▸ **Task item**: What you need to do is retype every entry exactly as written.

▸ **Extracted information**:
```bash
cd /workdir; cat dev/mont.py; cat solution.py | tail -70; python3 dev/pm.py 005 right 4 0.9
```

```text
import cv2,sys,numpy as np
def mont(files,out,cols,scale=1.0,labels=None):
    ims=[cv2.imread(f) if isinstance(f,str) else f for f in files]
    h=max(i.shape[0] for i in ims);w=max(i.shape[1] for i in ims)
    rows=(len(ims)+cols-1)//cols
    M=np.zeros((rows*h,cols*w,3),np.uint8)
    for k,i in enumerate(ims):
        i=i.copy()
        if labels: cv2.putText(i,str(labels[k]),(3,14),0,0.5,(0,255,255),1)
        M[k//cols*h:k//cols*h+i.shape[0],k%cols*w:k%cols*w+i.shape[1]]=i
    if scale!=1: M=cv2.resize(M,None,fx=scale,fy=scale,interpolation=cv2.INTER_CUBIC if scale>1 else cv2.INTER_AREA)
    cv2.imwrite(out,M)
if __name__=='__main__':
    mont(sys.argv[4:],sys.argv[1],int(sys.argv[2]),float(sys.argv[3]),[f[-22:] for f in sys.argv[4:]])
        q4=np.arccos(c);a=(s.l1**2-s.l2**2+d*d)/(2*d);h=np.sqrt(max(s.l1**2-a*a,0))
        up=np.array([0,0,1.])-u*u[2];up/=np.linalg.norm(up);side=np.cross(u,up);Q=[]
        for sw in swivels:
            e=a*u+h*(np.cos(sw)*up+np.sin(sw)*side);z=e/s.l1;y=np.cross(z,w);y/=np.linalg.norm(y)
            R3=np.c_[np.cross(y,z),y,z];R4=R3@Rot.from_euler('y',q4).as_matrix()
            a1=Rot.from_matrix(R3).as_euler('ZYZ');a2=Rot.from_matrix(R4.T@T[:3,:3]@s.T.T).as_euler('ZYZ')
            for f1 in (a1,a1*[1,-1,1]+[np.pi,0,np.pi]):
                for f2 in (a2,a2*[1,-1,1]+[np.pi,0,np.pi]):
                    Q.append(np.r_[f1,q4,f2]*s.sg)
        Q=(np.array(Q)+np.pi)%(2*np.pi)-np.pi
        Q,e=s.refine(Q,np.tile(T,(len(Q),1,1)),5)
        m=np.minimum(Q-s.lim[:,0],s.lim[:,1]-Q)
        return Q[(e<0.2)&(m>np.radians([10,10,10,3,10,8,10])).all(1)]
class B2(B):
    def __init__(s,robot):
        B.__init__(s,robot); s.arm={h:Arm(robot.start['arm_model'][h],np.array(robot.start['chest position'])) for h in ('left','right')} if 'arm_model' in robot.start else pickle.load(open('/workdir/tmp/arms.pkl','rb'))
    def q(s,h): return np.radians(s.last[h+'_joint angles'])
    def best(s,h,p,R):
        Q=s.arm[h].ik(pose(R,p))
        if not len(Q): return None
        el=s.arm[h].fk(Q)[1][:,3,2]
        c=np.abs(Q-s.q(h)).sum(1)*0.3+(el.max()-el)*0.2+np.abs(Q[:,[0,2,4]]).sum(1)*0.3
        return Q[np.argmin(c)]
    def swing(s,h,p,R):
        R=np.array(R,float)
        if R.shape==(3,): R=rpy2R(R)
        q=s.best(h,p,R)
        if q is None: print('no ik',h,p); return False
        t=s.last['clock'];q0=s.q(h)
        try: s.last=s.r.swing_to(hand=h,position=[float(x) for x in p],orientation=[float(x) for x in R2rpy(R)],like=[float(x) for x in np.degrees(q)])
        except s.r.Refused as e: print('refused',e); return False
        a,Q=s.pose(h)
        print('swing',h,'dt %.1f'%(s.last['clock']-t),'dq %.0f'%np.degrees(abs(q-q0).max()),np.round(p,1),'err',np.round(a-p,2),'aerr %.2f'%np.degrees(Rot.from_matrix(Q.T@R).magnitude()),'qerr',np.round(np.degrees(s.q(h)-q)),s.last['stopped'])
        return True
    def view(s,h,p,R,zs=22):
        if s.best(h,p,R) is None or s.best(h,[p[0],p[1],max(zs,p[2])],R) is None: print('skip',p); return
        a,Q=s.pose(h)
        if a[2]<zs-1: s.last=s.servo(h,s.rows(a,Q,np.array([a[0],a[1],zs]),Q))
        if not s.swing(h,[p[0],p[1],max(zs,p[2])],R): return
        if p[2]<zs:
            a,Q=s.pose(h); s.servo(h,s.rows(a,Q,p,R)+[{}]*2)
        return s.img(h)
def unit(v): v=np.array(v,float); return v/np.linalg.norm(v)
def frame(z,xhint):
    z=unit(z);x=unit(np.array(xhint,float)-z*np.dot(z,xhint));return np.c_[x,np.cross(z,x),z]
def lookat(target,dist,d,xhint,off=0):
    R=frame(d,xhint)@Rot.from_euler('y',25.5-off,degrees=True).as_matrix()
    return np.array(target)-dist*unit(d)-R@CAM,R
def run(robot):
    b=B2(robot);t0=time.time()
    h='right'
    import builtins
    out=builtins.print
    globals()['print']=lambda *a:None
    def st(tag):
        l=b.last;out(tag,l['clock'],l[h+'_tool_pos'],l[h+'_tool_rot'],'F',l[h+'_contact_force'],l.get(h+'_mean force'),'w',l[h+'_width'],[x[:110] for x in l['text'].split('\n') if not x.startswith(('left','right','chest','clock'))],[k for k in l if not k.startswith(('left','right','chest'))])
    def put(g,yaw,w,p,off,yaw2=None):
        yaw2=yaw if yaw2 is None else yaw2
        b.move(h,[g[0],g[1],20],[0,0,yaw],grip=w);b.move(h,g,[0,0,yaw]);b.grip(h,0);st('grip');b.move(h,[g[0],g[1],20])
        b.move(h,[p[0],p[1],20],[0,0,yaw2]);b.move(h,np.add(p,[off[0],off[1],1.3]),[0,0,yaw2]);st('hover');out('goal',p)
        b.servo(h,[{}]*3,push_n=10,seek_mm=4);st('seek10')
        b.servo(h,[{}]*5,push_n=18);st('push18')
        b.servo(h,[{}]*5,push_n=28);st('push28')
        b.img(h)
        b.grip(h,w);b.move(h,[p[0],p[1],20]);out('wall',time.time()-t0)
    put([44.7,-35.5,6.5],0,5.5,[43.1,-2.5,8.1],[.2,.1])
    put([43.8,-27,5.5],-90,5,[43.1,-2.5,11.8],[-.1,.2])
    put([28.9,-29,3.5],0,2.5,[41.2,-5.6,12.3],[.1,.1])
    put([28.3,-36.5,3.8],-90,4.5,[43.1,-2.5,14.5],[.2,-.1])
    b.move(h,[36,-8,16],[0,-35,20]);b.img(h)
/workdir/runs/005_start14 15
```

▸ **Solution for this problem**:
```bash
cd /workdir; cat dev/mont.py; cat solution.py | tail -70; python3 dev/pm.py 005 right 4 0.9
```

```text
import cv2,sys,numpy as np
def mont(files,out,cols,scale=1.0,labels=None):
    ims=[cv2.imread(f) if isinstance(f,str) else f for f in files]
    h=max(i.shape[0] for i in ims);w=max(i.shape[1] for i in ims)
    rows=(len(ims)+cols-1)//cols
    M=np.zeros((rows*h,cols*w,3),np.uint8)
    for k,i in enumerate(ims):
        i=i.copy()
        if labels: cv2.putText(i,str(labels[k]),(3,14),0,0.5,(0,255,255),1)
        M[k//cols*h:k//cols*h+i.shape[0],k%cols*w:k%cols*w+i.shape[1]]=i
    if scale!=1: M=cv2.resize(M,None,fx=scale,fy=scale,interpolation=cv2.INTER_CUBIC if scale>1 else cv2.INTER_AREA)
    cv2.imwrite(out,M)
if __name__=='__main__':
    mont(sys.argv[4:],sys.argv[1],int(sys.argv[2]),float(sys.argv[3]),[f[-22:] for f in sys.argv[4:]])
        q4=np.arccos(c);a=(s.l1**2-s.l2**2+d*d)/(2*d);h=np.sqrt(max(s.l1**2-a*a,0))
        up=np.array([0,0,1.])-u*u[2];up/=np.linalg.norm(up);side=np.cross(u,up);Q=[]
        for sw in swivels:
            e=a*u+h*(np.cos(sw)*up+np.sin(sw)*side);z=e/s.l1;y=np.cross(z,w);y/=np.linalg.norm(y)
            R3=np.c_[np.cross(y,z),y,z];R4=R3@Rot.from_euler('y',q4).as_matrix()
            a1=Rot.from_matrix(R3).as_euler('ZYZ');a2=Rot.from_matrix(R4.T@T[:3,:3]@s.T.T).as_euler('ZYZ')
            for f1 in (a1,a1*[1,-1,1]+[np.pi,0,np.pi]):
                for f2 in (a2,a2*[1,-1,1]+[np.pi,0,np.pi]):
                    Q.append(np.r_[f1,q4,f2]*s.sg)
        Q=(np.array(Q)+np.pi)%(2*np.pi)-np.pi
        Q,e=s.refine(Q,np.tile(T,(len(Q),1,1)),5)
        m=np.minimum(Q-s.lim[:,0],s.lim[:,1]-Q)
        return Q[(e<0.2)&(m>np.radians([10,10,10,3,10,8,10])).all(1)]
class B2(B):
    def __init__(s,robot):
        B.__init__(s,robot); s.arm={h:Arm(robot.start['arm_model'][h],np.array(robot.start['chest position'])) for h in ('left','right')} if 'arm_model' in robot.start else pickle.load(open('/workdir/tmp/arms.pkl','rb'))
    def q(s,h): return np.radians(s.last[h+'_joint angles'])
    def best(s,h,p,R):
        Q=s.arm[h].ik(pose(R,p))
        if not len(Q): return None
        el=s.arm[h].fk(Q)[1][:,3,2]
        c=np.abs(Q-s.q(h)).sum(1)*0.3+(el.max()-el)*0.2+np.abs(Q[:,[0,2,4]]).sum(1)*0.3
        return Q[np.argmin(c)]
    def swing(s,h,p,R):
        R=np.array(R,float)
        if R.shape==(3,): R=rpy2R(R)
        q=s.best(h,p,R)
        if q is None: print('no ik',h,p); return False
        t=s.last['clock'];q0=s.q(h)
        try: s.last=s.r.swing_to(hand=h,position=[float(x) for x in p],orientation=[float(x) for x in R2rpy(R)],like=[float(x) for x in np.degrees(q)])
        except s.r.Refused as e: print('refused',e); return False
        a,Q=s.pose(h)
        print('swing',h,'dt %.1f'%(s.last['clock']-t),'dq %.0f'%np.degrees(abs(q-q0).max()),np.round(p,1),'err',np.round(a-p,2),'aerr %.2f'%np.degrees(Rot.from_matrix(Q.T@R).magnitude()),'qerr',np.round(np.degrees(s.q(h)-q)),s.last['stopped'])
        return True
    def view(s,h,p,R,zs=22):
        if s.best(h,p,R) is None or s.best(h,[p[0],p[1],max(zs,p[2])],R) is None: print('skip',p); return
        a,Q=s.pose(h)
        if a[2]<zs-1: s.last=s.servo(h,s.rows(a,Q,np.array([a[0],a[1],zs]),Q))
        if not s.swing(h,[p[0],p[1],max(zs,p[2])],R): return
        if p[2]<zs:
            a,Q=s.pose(h); s.servo(h,s.rows(a,Q,p,R)+[{}]*2)
        return s.img(h)
def unit(v): v=np.array(v,float); return v/np.linalg.norm(v)
def frame(z,xhint):
    z=unit(z);x=unit(np.array(xhint,float)-z*np.dot(z,xhint));return np.c_[x,np.cross(z,x),z]
def lookat(target,dist,d,xhint,off=0):
    R=frame(d,xhint)@Rot.from_euler('y',25.5-off,degrees=True).as_matrix()
    return np.array(target)-dist*unit(d)-R@CAM,R
def run(robot):
    b=B2(robot);t0=time.time()
    h='right'
    import builtins
    out=builtins.print
    globals()['print']=lambda *a:None
    def st(tag):
        l=b.last;out(tag,l['clock'],l[h+'_tool_pos'],l[h+'_tool_rot'],'F',l[h+'_contact_force'],l.get(h+'_mean force'),'w',l[h+'_width'],[x[:110] for x in l['text'].split('\n') if not x.startswith(('left','right','chest','clock'))],[k for k in l if not k.startswith(('left','right','chest'))])
    def put(g,yaw,w,p,off,yaw2=None):
        yaw2=yaw if yaw2 is None else yaw2
        b.move(h,[g[0],g[1],20],[0,0,yaw],grip=w);b.move(h,g,[0,0,yaw]);b.grip(h,0);st('grip');b.move(h,[g[0],g[1],20])
        b.move(h,[p[0],p[1],20],[0,0,yaw2]);b.move(h,np.add(p,[off[0],off[1],1.3]),[0,0,yaw2]);st('hover');out('goal',p)
        b.servo(h,[{}]*3,push_n=10,seek_mm=4);st('seek10')
        b.servo(h,[{}]*5,push_n=18);st('push18')
        b.servo(h,[{}]*5,push_n=28);st('push28')
        b.img(h)
        b.grip(h,w);b.move(h,[p[0],p[1],20]);out('wall',time.time()-t0)
    put([44.7,-35.5,6.5],0,5.5,[43.1,-2.5,8.1],[.2,.1])
    put([43.8,-27,5.5],-90,5,[43.1,-2.5,11.8],[-.1,.2])
    put([28.9,-29,3.5],0,2.5,[41.2,-5.6,12.3],[.1,.1])
    put([28.3,-36.5,3.8],-90,4.5,[43.1,-2.5,14.5],[.2,-.1])
    b.move(h,[36,-8,16],[0,-35,20]);b.img(h)
/workdir/runs/005_start14 15
```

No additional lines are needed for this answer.